So here is the full text of Part 2 from the sweepingzen website

Zen is like a Maserati, Part 2
Posted on: Oct 9th, 2012

On October 4th , scholar Dale Wright addressed the National Soto Zen Buddhist Association about the beauty, brilliance, charm and challenges of Zen practice. Wright is a scholar of Eastern religions, and he compared Zen to a Maserati because of its speed, its beautiful aesthetic, its sleek and concise style, its elegant literature and because he has a sense of humor. I have discussed the first four highlights of Zen, and the first challenge in my last post. Now I will discuss more of Zen’s delights and challenges as taught by Dale Wright.

Zen’s Highlights (continued)

5. Belief not required. Zen does not require a list of beliefs in magical kingdoms, creatures or beings. Some practitioners may take comfort in conceiving of a Bodhisattva realm, some may pray to the Buddha for help and some may consider past lives in relationship to current karma. But we are not required to believe in any of these myths. With a little luck we will also drop the myth of the enlightened guru. We need to see as myth the elevation of the magically enlightened teacher, who has somehow become other-than-human, and who can do no harm because s/he lives in the realm of the absolute.

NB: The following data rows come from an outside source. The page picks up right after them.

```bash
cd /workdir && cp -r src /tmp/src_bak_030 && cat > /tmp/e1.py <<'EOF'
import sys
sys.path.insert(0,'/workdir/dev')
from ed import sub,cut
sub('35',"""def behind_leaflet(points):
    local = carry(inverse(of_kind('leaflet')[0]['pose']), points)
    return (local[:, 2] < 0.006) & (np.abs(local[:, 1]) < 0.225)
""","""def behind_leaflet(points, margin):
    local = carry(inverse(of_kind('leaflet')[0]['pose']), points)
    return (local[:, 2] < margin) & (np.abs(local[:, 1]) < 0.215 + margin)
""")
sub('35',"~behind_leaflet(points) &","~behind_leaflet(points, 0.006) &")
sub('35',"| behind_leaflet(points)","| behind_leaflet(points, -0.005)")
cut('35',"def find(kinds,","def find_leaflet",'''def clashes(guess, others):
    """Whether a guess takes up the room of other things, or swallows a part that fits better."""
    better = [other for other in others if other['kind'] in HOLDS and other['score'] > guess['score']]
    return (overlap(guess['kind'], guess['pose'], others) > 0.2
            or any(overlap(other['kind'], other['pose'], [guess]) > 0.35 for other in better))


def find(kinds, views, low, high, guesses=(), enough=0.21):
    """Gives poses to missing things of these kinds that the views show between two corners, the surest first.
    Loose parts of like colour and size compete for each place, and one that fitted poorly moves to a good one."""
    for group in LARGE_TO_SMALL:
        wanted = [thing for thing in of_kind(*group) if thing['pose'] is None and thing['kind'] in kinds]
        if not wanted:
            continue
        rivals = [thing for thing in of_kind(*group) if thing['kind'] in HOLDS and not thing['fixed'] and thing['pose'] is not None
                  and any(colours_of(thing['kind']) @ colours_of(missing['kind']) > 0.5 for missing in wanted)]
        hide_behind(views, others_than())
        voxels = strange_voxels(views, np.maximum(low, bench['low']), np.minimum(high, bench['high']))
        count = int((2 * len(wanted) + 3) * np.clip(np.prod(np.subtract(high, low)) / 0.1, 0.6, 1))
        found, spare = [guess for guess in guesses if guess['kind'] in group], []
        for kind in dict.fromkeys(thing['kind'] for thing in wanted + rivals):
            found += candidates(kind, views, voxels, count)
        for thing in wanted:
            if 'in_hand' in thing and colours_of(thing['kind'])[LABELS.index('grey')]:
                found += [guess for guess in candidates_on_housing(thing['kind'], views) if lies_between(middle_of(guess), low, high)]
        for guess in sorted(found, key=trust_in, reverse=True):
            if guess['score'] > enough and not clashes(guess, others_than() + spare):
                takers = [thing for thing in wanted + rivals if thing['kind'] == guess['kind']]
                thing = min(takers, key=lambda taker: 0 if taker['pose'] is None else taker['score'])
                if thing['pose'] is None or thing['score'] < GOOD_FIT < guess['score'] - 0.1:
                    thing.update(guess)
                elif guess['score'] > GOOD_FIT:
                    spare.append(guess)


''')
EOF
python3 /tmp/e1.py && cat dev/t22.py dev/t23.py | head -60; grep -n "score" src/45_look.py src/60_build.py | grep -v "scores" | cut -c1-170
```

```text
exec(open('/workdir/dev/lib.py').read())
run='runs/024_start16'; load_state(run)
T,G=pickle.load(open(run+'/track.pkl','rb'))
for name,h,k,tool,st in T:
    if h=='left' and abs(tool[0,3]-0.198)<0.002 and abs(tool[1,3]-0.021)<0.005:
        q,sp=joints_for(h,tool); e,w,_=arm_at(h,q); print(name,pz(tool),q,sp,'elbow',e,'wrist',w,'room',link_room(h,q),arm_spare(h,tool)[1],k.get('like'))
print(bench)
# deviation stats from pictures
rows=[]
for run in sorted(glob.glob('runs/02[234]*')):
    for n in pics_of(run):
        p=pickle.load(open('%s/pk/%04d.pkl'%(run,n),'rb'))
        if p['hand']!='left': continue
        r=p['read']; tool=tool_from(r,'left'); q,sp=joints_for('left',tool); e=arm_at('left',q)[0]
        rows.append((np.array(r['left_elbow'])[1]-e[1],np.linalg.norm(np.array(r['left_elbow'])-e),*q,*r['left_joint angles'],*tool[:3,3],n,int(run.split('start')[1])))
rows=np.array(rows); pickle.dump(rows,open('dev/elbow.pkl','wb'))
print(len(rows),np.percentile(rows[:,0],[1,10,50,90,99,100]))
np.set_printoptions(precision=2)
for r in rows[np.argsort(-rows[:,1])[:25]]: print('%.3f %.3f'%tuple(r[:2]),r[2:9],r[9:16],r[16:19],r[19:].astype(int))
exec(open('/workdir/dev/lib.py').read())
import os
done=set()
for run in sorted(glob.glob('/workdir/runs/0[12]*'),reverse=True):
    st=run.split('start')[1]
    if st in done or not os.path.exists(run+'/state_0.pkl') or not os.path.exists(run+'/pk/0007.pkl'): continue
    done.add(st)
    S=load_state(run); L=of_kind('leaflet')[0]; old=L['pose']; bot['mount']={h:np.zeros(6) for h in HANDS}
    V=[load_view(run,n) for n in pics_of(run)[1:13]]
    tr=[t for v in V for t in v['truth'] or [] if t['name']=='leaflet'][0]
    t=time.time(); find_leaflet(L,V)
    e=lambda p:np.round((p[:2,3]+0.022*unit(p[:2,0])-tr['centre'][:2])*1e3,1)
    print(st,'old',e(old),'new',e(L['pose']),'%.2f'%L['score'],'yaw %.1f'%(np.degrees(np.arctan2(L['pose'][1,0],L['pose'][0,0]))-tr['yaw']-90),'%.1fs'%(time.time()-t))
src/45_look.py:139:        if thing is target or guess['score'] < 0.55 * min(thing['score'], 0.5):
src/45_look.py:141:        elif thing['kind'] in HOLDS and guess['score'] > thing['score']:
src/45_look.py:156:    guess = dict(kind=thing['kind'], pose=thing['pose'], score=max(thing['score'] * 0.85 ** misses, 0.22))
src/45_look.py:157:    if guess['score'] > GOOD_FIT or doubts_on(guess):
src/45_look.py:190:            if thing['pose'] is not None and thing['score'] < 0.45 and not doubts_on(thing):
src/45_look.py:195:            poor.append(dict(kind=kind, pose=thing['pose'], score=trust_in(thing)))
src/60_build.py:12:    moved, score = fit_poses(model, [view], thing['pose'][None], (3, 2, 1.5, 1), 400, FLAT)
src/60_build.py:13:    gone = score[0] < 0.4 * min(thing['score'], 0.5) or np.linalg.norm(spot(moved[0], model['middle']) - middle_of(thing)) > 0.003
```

Nor are we required to believe that we have to turn ourselves over to a teacher as part of practice. That is a belief that we have heard promoted, but it is not true. We do need to experience how we feel in the presence of the teacher, whether issues of authority arise, whether we are projecting a lost parental figure on our teacher, and whether we want to be deeply connected to our teacher as a substitute for finding our own deep direct connection to Dharma. We may also experience our own mind opening in the presence of our teacher’s spoken or unspoken Dharma. That is also worth opening, and that is why meeting with a teacher may be useful.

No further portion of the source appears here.